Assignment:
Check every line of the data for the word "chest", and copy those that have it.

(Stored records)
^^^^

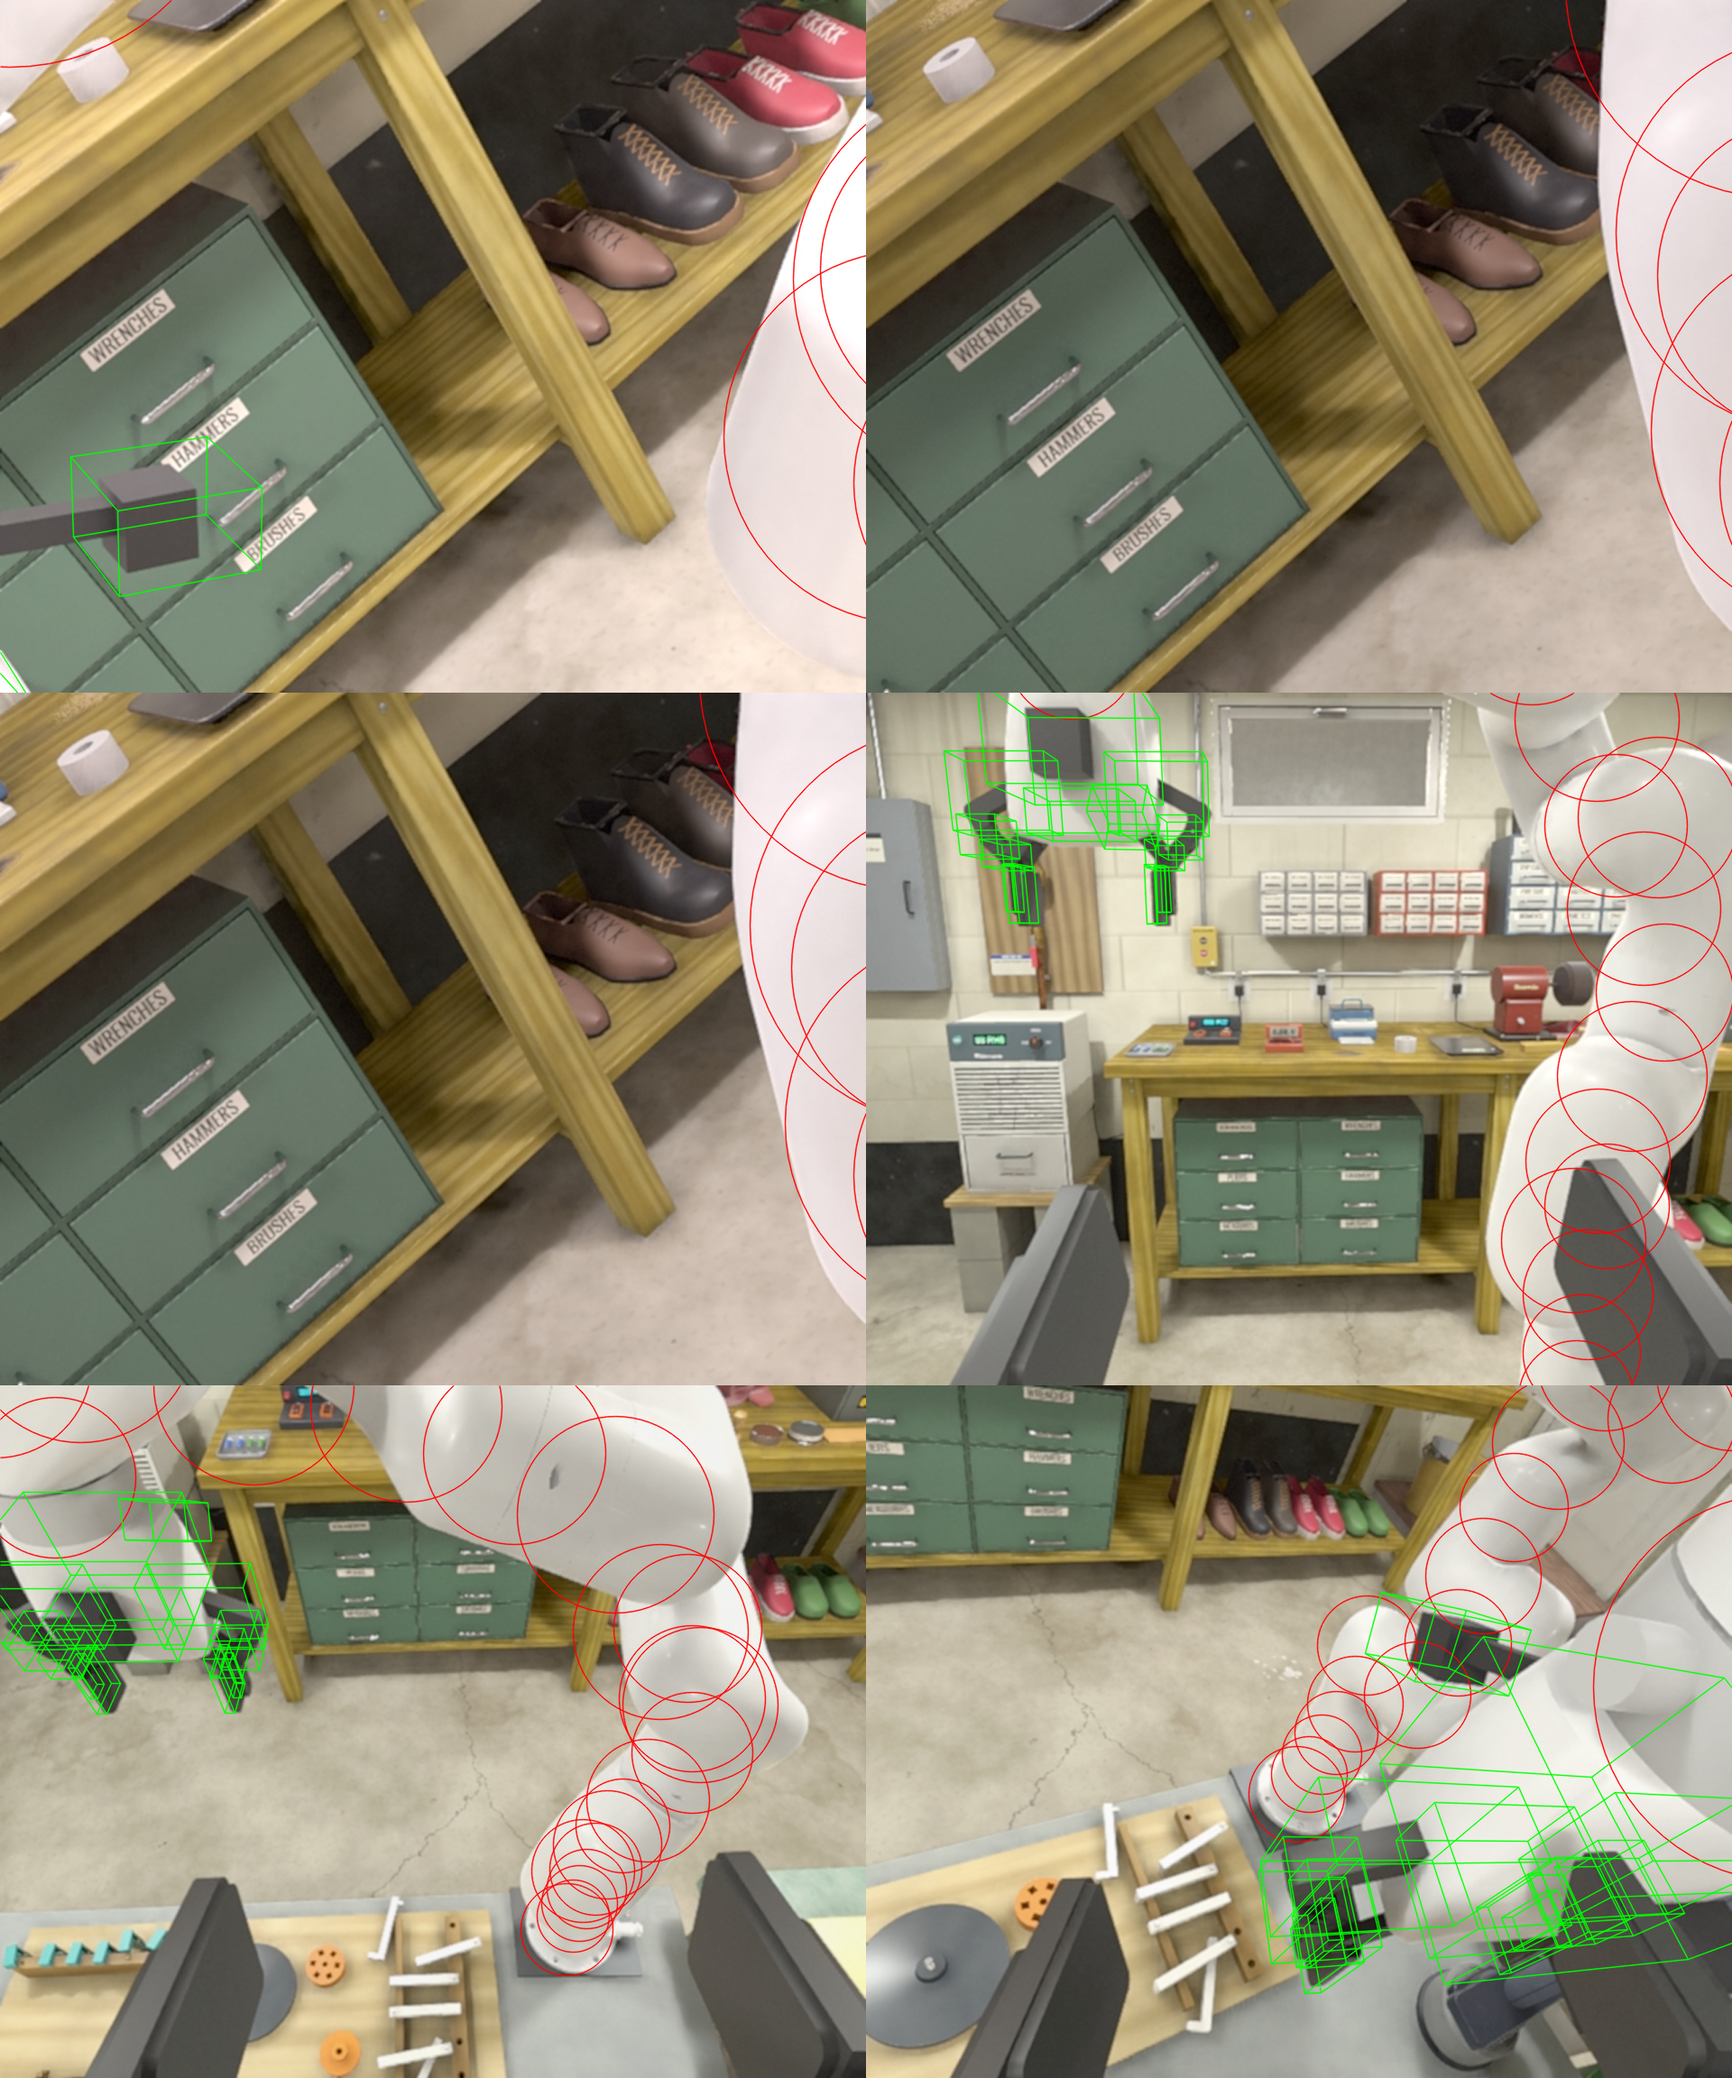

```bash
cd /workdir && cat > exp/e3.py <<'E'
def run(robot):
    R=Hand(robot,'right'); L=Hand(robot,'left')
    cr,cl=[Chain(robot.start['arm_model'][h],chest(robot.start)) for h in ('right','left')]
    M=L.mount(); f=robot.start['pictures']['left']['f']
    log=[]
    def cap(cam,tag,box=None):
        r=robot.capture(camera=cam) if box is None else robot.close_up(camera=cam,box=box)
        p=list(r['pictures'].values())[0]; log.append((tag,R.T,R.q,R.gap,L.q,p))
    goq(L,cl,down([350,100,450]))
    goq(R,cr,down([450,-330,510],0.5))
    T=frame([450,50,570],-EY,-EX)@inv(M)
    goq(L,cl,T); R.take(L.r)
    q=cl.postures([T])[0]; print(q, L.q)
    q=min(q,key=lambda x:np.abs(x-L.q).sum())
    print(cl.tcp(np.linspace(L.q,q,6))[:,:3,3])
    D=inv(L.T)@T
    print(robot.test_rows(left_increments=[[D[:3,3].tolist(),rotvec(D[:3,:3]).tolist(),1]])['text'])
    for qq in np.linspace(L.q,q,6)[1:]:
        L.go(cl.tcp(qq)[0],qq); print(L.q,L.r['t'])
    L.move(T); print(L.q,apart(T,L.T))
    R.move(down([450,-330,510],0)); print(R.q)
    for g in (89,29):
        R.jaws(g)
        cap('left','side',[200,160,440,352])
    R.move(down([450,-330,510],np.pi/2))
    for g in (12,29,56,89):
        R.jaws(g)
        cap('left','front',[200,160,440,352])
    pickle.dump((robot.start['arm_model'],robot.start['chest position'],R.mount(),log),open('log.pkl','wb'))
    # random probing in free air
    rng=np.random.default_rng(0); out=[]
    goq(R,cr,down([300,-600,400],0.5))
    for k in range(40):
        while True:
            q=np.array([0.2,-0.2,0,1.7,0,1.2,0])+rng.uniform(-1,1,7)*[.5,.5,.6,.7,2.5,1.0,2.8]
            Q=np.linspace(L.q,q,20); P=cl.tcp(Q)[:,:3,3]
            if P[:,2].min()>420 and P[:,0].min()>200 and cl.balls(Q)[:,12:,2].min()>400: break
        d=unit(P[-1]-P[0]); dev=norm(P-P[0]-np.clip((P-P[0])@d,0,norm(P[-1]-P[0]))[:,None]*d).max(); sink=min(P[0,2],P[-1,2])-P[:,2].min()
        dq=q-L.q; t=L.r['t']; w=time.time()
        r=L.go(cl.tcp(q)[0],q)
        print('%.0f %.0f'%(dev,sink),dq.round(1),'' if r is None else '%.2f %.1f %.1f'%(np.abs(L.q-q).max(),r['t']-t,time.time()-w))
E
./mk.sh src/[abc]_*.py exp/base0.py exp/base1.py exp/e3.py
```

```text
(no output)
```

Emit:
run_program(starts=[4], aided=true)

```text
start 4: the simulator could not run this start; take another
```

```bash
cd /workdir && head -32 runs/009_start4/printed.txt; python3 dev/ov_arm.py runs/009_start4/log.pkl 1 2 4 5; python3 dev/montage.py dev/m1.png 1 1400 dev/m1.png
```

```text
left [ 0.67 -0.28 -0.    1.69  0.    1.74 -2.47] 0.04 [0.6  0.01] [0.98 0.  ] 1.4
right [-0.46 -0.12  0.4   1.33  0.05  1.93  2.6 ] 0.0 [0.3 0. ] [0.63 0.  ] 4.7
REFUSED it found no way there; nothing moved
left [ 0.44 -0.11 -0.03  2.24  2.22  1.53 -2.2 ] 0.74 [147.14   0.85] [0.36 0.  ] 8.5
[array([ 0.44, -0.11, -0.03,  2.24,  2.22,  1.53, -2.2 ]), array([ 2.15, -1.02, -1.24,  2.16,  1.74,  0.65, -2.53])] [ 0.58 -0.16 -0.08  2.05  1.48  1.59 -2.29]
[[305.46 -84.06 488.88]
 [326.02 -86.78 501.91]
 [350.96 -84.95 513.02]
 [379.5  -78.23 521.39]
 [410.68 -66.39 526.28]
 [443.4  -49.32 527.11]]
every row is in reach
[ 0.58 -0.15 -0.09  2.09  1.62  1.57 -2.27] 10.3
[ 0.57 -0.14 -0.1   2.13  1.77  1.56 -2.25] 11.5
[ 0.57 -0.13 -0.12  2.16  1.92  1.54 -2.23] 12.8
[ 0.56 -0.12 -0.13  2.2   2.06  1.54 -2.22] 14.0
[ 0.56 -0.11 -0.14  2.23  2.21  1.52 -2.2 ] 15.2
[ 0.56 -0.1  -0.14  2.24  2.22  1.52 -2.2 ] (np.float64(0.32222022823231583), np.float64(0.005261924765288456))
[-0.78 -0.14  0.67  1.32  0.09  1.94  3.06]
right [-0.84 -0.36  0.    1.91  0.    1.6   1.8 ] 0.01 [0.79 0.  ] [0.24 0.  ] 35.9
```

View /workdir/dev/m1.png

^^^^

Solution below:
    cr,cl=[Chain(robot.start['arm_model'][h],chest(robot.start)) for h in ('right','left')]
    pickle.dump((robot.start['arm_model'],robot.start['chest position'],R.mount(),log),open('log.pkl','wb'))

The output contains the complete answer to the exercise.